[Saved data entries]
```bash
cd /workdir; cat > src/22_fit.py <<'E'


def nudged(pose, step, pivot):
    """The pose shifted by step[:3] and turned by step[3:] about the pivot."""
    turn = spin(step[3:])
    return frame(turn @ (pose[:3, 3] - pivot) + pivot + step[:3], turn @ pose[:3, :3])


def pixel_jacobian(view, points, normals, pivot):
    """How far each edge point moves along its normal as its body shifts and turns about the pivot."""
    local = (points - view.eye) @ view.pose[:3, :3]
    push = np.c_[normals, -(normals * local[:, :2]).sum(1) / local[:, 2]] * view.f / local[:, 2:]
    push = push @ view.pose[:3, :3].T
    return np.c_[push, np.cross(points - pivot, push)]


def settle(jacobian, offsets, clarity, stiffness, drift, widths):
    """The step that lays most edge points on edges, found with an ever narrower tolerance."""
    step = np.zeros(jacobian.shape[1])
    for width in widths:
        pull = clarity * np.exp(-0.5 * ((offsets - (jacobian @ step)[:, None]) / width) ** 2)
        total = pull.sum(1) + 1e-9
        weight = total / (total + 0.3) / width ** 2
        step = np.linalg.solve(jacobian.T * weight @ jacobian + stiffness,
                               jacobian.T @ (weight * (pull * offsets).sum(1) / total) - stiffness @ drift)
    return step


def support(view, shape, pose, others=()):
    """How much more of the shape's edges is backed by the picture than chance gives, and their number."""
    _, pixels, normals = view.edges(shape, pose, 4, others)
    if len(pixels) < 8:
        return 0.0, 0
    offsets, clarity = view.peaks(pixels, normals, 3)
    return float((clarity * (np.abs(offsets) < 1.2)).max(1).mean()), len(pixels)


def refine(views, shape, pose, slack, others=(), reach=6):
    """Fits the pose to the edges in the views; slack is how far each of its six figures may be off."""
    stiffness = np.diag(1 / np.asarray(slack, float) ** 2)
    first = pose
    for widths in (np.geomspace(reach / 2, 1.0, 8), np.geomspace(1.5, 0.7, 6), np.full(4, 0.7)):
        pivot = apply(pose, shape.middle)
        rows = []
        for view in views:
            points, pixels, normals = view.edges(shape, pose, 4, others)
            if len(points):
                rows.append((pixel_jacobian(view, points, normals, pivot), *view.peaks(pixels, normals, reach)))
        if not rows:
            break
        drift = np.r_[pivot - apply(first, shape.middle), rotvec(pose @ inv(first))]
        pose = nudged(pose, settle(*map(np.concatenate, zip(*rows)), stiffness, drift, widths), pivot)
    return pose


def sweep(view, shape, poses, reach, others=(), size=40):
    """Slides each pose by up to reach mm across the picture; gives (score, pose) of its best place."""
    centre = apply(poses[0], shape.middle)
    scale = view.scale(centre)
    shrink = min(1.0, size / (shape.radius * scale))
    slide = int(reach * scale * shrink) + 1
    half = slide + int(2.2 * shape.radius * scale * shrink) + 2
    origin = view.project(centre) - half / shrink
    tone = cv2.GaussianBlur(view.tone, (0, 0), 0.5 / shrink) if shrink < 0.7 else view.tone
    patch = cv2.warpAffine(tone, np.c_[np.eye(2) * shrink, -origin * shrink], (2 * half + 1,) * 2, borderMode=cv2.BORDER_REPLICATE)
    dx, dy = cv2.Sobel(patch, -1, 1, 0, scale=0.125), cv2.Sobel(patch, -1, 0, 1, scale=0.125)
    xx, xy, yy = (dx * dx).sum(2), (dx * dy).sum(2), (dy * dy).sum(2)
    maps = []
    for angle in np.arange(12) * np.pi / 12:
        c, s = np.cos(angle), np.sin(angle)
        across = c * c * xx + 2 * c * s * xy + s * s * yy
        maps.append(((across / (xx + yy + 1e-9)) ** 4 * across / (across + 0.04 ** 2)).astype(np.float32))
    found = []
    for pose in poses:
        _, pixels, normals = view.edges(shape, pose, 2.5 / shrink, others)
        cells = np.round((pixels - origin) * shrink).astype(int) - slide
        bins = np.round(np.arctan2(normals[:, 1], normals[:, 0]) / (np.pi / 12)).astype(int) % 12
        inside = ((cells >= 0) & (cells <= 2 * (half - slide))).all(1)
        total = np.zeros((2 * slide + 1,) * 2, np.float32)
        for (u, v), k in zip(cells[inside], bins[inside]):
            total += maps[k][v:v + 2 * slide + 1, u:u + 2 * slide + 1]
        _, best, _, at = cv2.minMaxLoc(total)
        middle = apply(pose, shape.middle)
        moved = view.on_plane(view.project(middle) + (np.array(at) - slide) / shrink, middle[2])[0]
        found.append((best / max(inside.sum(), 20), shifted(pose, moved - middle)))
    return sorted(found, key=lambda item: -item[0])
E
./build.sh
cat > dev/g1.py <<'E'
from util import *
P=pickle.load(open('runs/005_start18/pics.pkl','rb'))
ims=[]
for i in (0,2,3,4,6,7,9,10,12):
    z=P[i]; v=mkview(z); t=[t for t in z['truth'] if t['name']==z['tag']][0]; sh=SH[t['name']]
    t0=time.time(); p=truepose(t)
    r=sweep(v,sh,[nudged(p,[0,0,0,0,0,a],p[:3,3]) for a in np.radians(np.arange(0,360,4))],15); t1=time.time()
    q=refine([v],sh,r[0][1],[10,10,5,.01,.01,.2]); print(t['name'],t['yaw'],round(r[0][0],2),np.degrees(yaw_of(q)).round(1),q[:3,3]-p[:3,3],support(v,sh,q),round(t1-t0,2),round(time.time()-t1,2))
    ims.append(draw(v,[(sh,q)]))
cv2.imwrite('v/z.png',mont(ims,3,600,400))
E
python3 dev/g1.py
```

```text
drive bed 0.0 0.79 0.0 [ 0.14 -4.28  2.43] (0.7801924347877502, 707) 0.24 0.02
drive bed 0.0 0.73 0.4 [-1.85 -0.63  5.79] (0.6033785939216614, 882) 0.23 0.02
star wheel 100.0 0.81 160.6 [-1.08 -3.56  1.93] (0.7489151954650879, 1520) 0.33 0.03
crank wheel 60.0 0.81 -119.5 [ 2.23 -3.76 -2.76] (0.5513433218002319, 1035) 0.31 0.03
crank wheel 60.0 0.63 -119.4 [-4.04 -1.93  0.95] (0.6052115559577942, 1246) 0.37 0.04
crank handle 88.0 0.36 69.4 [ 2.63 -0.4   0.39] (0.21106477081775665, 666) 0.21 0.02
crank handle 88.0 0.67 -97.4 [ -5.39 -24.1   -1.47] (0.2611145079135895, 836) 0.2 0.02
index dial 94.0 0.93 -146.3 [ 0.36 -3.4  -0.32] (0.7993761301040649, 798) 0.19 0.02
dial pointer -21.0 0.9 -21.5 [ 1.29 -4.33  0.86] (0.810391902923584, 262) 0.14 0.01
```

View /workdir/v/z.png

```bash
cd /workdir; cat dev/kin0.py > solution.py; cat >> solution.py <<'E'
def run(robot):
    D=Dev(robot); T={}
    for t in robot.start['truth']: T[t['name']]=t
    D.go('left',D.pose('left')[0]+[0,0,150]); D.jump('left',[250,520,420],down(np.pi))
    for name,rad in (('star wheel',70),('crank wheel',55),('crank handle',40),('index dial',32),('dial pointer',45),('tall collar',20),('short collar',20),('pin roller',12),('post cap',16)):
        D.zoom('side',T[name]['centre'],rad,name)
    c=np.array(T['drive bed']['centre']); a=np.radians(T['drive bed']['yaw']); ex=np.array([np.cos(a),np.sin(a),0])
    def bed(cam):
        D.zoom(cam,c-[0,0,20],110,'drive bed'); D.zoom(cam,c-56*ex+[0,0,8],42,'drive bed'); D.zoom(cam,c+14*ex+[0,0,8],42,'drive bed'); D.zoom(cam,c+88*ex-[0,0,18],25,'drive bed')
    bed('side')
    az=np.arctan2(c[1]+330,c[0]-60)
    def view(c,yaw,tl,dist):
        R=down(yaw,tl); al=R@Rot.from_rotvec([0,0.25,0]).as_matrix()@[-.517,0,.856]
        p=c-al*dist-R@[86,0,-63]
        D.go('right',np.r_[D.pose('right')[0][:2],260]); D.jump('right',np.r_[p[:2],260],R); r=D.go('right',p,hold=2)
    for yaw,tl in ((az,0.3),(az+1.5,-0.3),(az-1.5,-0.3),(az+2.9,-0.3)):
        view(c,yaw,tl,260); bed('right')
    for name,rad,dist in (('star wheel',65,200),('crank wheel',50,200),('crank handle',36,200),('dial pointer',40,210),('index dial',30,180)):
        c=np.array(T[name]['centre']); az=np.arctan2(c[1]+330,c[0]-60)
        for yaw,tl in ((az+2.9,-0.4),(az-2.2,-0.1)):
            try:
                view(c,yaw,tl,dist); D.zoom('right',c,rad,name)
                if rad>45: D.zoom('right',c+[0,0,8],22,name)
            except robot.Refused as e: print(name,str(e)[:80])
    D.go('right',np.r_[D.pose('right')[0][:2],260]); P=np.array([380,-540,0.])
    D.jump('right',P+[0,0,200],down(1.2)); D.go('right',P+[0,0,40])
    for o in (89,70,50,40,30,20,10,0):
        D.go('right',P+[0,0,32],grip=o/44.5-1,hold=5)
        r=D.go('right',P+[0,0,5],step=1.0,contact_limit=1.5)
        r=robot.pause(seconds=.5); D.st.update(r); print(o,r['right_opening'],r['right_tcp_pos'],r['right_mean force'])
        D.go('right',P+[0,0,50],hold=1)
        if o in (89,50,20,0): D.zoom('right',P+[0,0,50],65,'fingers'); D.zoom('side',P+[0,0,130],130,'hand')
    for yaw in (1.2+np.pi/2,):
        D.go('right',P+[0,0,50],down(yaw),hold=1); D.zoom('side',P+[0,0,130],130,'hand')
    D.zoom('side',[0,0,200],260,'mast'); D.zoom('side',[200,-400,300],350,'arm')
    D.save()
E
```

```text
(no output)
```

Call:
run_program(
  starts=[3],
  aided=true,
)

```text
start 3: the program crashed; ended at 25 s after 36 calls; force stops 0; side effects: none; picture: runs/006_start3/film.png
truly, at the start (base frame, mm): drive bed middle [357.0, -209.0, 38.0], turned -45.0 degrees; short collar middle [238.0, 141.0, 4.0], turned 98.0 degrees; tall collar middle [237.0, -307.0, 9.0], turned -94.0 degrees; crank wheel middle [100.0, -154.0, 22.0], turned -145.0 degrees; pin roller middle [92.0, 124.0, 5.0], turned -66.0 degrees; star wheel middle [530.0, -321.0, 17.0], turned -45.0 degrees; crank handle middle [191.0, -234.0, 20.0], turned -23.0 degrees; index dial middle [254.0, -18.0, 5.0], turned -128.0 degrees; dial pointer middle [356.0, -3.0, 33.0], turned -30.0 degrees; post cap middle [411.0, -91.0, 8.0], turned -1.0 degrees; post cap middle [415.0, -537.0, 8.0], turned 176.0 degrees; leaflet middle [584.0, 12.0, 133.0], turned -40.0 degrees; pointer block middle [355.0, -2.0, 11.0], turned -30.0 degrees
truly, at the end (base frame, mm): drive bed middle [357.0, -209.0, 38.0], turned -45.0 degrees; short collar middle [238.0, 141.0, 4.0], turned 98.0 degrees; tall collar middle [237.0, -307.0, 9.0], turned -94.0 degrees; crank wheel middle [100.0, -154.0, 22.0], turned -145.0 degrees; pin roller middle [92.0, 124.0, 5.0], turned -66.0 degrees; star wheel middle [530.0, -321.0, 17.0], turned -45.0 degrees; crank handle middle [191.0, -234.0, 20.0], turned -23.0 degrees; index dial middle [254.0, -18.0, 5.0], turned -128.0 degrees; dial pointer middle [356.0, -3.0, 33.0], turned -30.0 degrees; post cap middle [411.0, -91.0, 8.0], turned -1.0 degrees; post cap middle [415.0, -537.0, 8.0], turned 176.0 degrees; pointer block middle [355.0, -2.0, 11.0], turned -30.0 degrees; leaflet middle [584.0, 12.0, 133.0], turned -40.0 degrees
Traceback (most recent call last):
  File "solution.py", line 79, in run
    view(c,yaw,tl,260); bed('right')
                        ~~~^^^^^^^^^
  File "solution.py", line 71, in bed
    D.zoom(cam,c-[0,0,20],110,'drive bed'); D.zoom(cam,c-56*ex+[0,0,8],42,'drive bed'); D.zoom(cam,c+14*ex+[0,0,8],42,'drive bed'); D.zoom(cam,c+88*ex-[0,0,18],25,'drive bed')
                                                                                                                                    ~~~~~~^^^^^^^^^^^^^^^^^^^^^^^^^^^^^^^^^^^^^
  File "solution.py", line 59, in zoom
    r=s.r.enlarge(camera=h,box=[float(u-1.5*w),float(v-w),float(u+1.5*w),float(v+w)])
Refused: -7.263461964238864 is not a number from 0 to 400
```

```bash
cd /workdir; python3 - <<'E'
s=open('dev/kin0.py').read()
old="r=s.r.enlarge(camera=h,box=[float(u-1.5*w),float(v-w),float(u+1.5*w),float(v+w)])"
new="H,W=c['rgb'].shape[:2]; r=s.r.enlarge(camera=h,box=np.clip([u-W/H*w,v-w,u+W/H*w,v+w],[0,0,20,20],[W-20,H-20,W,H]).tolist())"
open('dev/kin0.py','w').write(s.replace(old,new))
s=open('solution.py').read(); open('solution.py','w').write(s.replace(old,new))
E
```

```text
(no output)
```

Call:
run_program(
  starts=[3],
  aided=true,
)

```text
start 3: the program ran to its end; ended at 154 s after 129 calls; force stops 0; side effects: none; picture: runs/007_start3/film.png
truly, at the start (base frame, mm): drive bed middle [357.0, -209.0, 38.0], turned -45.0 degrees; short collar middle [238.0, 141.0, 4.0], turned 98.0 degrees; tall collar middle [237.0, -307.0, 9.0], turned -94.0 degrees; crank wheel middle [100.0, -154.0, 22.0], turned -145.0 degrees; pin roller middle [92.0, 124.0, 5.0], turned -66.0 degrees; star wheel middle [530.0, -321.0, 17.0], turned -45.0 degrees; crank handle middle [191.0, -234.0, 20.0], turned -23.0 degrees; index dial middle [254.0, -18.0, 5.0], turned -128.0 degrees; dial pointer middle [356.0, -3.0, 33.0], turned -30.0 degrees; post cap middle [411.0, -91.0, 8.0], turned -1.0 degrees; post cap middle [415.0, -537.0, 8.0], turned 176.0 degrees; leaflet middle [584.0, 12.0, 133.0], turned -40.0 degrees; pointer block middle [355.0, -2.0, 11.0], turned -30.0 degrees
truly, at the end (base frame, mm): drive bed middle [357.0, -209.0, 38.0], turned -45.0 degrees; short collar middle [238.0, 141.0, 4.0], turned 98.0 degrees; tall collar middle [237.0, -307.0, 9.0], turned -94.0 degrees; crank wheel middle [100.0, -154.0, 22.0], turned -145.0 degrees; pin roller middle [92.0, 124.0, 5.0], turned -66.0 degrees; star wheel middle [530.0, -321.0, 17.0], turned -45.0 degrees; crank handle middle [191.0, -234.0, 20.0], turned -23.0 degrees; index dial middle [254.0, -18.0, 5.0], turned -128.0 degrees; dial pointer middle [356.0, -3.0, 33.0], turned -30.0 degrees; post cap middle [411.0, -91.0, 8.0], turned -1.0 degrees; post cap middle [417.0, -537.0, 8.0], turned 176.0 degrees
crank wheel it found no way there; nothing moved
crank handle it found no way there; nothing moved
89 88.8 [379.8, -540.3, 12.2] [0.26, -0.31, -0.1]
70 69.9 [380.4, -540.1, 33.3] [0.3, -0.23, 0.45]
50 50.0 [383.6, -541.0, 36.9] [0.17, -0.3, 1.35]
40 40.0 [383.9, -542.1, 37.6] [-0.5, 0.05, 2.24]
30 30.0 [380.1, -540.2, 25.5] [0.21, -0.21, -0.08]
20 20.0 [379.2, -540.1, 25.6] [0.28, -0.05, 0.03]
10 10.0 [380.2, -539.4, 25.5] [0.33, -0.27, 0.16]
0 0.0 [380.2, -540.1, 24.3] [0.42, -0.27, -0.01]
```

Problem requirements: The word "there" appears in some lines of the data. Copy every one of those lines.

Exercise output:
crank wheel it found no way there; nothing moved
crank handle it found no way there; nothing moved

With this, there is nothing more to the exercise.